A Fagopyrum esculentum MOENCH

D Fagopyrum esculentum hom. HAB 1

D Fagopyrum esculentum hom. HPUS 88

D Fagopyrum-esculentum-Kraut (Buchweizenkraut)

Synonyme

Fagopyri herba; Herba Fagopyri

Offizinell

Fagopyrum – BHP 83

Definition der Droge

Die zur Blütezeit geernteten und getrockneten Blätter und Blüten der Pflanze.

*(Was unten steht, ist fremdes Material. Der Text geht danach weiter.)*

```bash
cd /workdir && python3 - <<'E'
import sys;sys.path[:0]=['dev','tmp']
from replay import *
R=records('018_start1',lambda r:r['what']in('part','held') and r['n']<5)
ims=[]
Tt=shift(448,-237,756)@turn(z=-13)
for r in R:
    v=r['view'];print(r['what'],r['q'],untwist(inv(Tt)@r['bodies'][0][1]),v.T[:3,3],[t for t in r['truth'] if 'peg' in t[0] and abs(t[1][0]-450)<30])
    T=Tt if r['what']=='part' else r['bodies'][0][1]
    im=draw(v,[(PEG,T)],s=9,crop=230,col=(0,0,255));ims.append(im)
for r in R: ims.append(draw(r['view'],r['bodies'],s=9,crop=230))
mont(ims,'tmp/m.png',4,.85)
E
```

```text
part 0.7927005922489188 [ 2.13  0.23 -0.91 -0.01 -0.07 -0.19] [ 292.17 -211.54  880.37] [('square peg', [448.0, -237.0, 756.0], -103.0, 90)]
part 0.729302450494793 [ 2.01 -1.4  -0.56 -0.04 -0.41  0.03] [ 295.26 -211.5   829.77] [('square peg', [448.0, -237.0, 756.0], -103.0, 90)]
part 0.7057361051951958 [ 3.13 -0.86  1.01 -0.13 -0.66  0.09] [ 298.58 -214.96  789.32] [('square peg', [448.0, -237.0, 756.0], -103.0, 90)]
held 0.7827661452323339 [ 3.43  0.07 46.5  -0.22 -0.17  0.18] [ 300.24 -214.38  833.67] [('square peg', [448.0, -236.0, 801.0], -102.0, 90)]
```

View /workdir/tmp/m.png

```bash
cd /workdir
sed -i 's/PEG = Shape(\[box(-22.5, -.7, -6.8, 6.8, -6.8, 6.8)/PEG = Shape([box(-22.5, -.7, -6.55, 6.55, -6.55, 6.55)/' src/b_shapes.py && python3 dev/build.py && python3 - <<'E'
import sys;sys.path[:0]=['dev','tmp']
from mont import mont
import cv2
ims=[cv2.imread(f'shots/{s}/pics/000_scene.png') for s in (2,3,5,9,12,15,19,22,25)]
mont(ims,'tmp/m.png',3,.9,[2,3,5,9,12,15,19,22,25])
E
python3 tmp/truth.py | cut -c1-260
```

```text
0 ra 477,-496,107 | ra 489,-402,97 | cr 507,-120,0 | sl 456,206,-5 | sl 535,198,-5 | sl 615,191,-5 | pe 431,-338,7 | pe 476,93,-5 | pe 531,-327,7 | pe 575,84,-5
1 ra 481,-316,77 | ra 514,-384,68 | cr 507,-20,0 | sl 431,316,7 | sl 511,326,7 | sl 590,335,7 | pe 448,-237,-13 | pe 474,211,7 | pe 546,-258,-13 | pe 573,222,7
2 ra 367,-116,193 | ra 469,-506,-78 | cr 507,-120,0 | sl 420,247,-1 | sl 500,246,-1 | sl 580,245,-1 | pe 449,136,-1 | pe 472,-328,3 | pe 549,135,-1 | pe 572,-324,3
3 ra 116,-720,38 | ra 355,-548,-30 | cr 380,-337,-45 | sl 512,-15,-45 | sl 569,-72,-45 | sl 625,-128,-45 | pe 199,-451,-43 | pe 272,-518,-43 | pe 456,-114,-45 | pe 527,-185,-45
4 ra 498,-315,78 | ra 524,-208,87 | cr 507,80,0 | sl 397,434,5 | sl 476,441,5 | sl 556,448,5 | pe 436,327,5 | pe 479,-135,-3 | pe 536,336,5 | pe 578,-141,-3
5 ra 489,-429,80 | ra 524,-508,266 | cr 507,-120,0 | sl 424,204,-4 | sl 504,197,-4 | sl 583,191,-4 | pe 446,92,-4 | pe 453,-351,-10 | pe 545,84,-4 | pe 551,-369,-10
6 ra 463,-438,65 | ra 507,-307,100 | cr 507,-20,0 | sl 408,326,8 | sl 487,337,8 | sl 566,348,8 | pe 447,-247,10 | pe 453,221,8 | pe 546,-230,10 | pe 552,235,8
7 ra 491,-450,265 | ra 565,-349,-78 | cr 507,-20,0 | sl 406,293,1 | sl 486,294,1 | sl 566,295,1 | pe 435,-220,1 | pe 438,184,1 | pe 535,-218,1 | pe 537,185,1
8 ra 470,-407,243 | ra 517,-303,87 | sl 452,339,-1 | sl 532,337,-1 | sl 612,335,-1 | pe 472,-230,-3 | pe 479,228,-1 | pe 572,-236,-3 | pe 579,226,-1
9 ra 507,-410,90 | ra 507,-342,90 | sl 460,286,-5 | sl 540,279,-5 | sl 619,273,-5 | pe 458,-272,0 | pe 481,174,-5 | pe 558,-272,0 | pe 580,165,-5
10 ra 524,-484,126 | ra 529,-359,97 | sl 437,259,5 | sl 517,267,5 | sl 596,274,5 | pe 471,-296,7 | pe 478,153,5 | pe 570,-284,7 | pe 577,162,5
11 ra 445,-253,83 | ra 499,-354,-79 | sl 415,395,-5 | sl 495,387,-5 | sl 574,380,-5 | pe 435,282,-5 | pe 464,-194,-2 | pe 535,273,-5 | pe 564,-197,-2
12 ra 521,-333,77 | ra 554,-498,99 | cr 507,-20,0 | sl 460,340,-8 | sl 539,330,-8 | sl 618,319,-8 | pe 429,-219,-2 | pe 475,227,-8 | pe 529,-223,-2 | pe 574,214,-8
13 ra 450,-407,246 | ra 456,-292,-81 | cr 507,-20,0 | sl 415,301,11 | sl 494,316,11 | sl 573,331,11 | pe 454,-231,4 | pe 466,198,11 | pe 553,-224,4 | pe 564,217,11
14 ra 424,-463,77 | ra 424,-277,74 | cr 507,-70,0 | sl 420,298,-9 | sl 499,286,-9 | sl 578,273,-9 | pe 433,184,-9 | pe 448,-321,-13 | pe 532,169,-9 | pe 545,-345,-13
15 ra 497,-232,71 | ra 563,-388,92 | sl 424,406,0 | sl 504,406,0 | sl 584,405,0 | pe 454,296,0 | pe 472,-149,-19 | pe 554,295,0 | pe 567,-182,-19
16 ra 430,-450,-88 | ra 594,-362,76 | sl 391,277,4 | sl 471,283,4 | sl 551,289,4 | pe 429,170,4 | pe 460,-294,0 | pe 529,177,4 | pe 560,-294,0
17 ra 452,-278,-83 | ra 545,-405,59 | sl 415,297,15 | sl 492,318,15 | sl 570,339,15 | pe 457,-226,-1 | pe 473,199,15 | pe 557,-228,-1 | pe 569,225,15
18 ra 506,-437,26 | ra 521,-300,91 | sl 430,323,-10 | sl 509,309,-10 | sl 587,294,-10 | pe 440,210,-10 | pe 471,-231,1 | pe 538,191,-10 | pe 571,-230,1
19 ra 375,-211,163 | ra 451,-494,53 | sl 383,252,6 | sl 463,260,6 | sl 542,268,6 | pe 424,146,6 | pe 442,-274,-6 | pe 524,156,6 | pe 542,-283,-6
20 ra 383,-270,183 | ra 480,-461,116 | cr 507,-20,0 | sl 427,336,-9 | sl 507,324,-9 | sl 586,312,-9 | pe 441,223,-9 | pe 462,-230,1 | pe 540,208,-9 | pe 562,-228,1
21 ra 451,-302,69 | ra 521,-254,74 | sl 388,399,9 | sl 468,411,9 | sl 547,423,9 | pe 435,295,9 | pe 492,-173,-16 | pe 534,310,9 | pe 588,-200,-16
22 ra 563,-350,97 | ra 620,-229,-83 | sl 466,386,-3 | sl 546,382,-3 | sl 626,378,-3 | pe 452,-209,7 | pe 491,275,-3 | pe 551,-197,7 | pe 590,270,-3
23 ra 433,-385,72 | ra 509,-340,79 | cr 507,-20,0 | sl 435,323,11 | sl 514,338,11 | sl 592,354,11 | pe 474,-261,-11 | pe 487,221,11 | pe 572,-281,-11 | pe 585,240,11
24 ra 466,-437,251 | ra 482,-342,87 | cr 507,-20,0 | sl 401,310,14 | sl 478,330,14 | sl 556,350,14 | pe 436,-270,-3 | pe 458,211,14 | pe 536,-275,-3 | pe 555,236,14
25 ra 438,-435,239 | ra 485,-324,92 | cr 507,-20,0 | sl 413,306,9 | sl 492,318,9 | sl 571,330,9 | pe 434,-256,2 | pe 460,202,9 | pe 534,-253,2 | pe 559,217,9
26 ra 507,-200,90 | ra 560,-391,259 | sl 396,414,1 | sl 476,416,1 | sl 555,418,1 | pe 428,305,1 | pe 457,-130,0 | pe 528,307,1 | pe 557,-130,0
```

Stammpflanzen: Fagopyrum esculentum MOENCH

Herkunft: Aus dem Anbau der Pflanze. Lieferländer sind vor allem osteuropäische Länder wie z. B. Ungarn, das ehemalige Jugoslawien, die Ukraine, Rußland sowie Brasilien und Südafrika [1].

Gewinnung: Das Buchweizenkraut wird 50 bis 60 Tage nach der Aussaat geerntet, noch ehe die Fruchtausbildung erfolgt ist. Während der Trocknung des Krautes tritt ein Rutinverlust auf. Untersuchungen haben gezeigt, daß der Verlust an Rutin am größten ist, wenn der Trocknungsvorgang zu lange dauert und bei zu niedrigen Temperaturen vorgenommen wird. Die niedrigsten Rutinverluste im Kraut treten bei einer Trocknungstemperatur von 105 bis 135 ° C und einer Trocknungsdauer von 20 bis 40 min auf [2], [4], [6].

Schnittdroge: Aussehen. Blattstücke dunkelgrün, 5 bis 8 mm lang und 2 bis 4 mm breit. Vorhandene Sproßstücke grünlich-braun, bis 2 cm lang und 2 mm breit. Blüten 1 bis 2 mm lang, weiß oder rosafarben, in Thyrsen, manchmal aber auch als abgebrochene Einzelblüten vorliegend [20], [31].

Mikroskopisches Bild: Epidermiszellen der Blätter mit dünnen, welligen, antiklinen Zellwänden. Anomocytische Stomata mit stärkehaltigen Schließzellen. In Blatt und Stengel zahlreiche kleinere und größere Oxalatdrusen, im Mesophyll auch kleine, prismatisch geformte Einzelkristalle. Häufig Kristallzellreihen entlang der Wasserleitungsgefäße. Wasserleitungsgefäße schwach lignifiziert, mit ringförmig oder netzförmig verstärkten Zellwänden. Vereinzelt kugelförmige Pollenkörner von 30 bis 60 μm im Durchmesser, mit warziger Exine und nur einer Austrittsspalte. Blütennarbe mit papillösen Epidermiszellen und gestreifter Cuticula [20], [31].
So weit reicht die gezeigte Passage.